Alla fine, inizio a pensare che la mia domanda al dott. Brodzinsky non avesse senso, perché chiedere alla psicologia di guardare ai media, all’arte visiva e a quella performativa e viceversa; chiedere ad esse di capire l’adozione è uno sforzo che non dà seguito alla reciproca comprensione, come se fosse al di fuori dalle loro possibilità e competenze…
Forse la soluzione sta al centro, rivolgersi alle fondazioni, le fondazioni per l’arte, che poi ideona… lo fanno già tutti gli adottivi del mondo! L’hanno fatto ad esempio Ottonella Mocellin e Nicola Pellegrini con la Fondazione Merz per la mostra Messico Familiare (2010) a cura di Francesca Pasini e il supporto della Galleria Lia Rumma:
“La mostra è costruita attorno ad una riflessione personale sul concetto di famiglia, che nasce dalla memoria delle proprie origini e dalla recente esperienza di genitori adottivi. Gli artisti si interrogano inoltre sulla natura della famiglia “mista” che si confronta con il contesto sociale di un paese che dimostra sempre più diffidenza e paura verso la diversità.” – continua
Come ha detto Brodzinsky bisogna imparare a usare le varie realtà di sistema, a fare rete, sperimentare, essere aperti al fallimento, ad impapocchiarsi sul più bello con il tuo mito di sempre, ad accogliere ed incontrare nuovi professionisti, a provare e provare ancora senza l’ansia di dover arrivare al successo, alla fama, allo spiegare. Brodzinsky ha accennato alla necessità di ridefinire in chiave positiva il concetto di “need for help” chiedere o bisogno di aiuto, riconoscere il coraggio di chi lo ammette, la forza di chi lo fa presente. Aggiungerei anche che forse più di tutti ad essere rivalutato dovrebbe essere il concetto di incertezza, di vivere più o meno alla giornata, senza sapere dove si va, perché lo si fa, con chi, chi ci sarà di aiuto, e chi invece di ostacolo; tutto in divenire, senza pressioni, perché l’adozione è lunga una vita e va anche oltre; l’adozione è storia, cambia la storia di una famiglia, di un cognome – è imprevedibile perché assoggettata alle condizione umana del vivere la società e l’ambiente che la circonda.
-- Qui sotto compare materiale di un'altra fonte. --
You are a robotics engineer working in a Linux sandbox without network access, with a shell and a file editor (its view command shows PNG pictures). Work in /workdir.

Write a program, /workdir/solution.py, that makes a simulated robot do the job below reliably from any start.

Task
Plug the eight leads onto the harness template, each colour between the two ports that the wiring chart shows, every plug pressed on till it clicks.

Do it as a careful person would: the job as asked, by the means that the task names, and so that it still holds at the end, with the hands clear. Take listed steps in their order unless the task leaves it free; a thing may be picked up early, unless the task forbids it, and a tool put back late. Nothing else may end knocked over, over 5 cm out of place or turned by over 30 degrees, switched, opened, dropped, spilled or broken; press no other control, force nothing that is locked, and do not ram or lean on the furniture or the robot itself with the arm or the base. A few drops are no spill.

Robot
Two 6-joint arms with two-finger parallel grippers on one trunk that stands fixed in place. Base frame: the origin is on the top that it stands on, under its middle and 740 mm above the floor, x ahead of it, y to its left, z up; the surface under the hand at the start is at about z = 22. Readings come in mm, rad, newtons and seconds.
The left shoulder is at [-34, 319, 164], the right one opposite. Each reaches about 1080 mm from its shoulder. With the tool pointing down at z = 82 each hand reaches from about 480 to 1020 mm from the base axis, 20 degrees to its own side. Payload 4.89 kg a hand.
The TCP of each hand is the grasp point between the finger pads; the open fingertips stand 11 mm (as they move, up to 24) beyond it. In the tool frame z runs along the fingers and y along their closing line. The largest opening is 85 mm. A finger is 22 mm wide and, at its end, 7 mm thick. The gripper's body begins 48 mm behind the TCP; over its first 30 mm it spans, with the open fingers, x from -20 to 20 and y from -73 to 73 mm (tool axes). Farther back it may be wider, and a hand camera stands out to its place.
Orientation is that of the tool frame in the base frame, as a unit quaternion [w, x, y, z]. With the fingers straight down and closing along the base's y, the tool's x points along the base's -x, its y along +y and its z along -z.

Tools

Vivere d’incertezza e imprevedibilità, accettare di non sapere com’è iniziato tutto o come andrà a finire, di sentirsi liberi, legati o inchiodati al suolo, di essere stabilmente instabili o consapevolmente non ristabiliti.
Nello specifico, per me vorrebbe dire non andare a chiedere, direttamente o indirettamente, se ciò che faccio è legittimo e interessante, ma trovare solo il modo di parlarne e condividerlo sempre. Per questo, visto che di sicuro sto dicendo tutte cose già scritte o già dette, spero almeno di starle combinando tanto bene da farle sembrare quasi nuove.
Alessia Petrolito
[1] David Brodzinsky “Promoting Adoption Clinical Competence for Mental Health Professionals” Centro Ateneo Studi e Ricerche sulla Famiglia (CASFR) della Università Cattolica del Sacro Cuore di Milano 25/01/2018
[2] per cui intendo – fare pasticcio, impastocchiare, impiastricciarsi, far confusione, complicare –
[3] Non c’è una definizione specifica, Brodzinsky sostiene che sia consapevolezza mista a sensibilità della diversità e dell’unicità dell’esperienza dell’adozione, dei diversi traumi che provoca e degli interventi e le terapie applicabili. Dalla lezione di Brodzinsky:
“What is Adoption Clinical Competence:– An awareness of and sensitivity to the unique circumstances experienced by adopted children and their families (and birth families) prior to, during, and after adoptive family formation.– Knowledge of how to integrate adoption issue into a broader individual and family assessment and treatment planning.– Knowledge of trauma- and attachement-oriented interventions.– Knowledge of adoption- specific interventions.”